Two weeks of war, five million tonnes of carbon: why conflict emissions now matter

Two weeks of war, five million tonnes of carbon: why conflict emissions now matter
Share

A new research snapshot argues that just two weeks of war involving Iran, the US and Israel generated more carbon pollution than Iceland emits in a year.

The deeper significance is methodological as much as political: conflict is increasingly becoming a blind spot in climate accounting, despite its high and lasting environmental costs.

When war enters carbon accounting

Climate policy usually measures power plants, factories, transport fleets and supply chains. It rarely measures bombardment, destroyed fuel depots, shattered housing stock or the reconstruction that follows.

That gap is what makes this research snapshot so striking.

In two weeks of war in Iran unleashed more carbon pollution than Iceland does in a year, authors Patrick Bigger, Benjamin Neimark and Fred Otu-Larbi set out an estimate of the direct and indirect emissions generated in the first 14 days of the 2026 US-Israel-Iran conflict.

Their conclusion is stark: the total climate impact for the period from February 28 to March 14, 2026, reached about 5.054 million tonnes of CO2 equivalent.

For African and emerging-market readers, the importance goes beyond one war.

It raises a significant question about how climate accountability is framed, whose emissions are counted, and why fragile regions often suffer the environmental fallout of conflict without those costs properly reflected in global climate debates.

A hidden emissions source becomes visible

The headline number is large enough to force attention.

According to the snapshot, the first 14 days of the conflict generated 5,054,000 tCO2e across five major categories: 

  • Destroyed homes and buildings
  • Destroyed fuel
  • Fuel used in combat and support operations
  • Equipment embodied carbon
  • Missiles and drones

The largest share came from destroyed buildings at 2,415,000 tCO2e, followed by destroyed fuel at 1,883,000 tCO2e.

Those rankings matter. It suggests that the climate burden of war is not only about jets in the sky or missiles in flight. It is also about what gets blown apart on the ground and what must later be rebuilt.

The authors are explicit that their work focuses on both direct and indirect emissions from warfare.

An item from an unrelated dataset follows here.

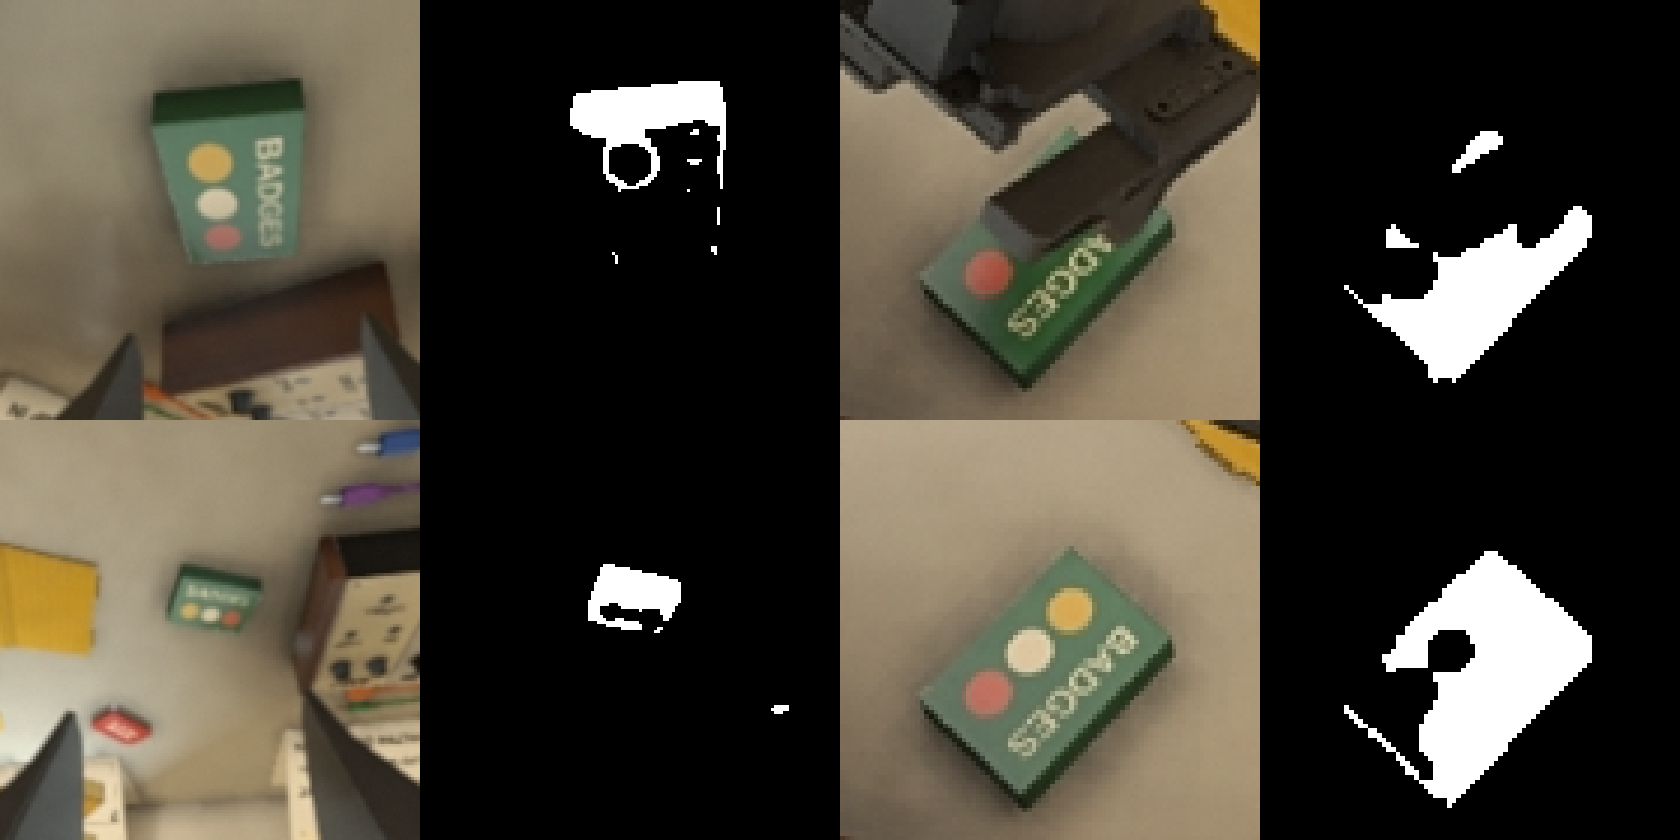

On page 2, they explain that the methodology follows earlier work by Neimark et al. and De Klerk et al., combining estimates of munitions use, combat fuel burn, destroyed fuel, equipment loss and reconstruction-related embodied emissions.

Emission factors were drawn from the cited methodology and from IPCC guidance.

This is important because it frames war as an emissions event with multiple layers. The bombs themselves matter.

So do the logistics, the damaged aircraft and ships, the oil storage fires, and the carbon locked into schools, homes and clinics that must be rebuilt.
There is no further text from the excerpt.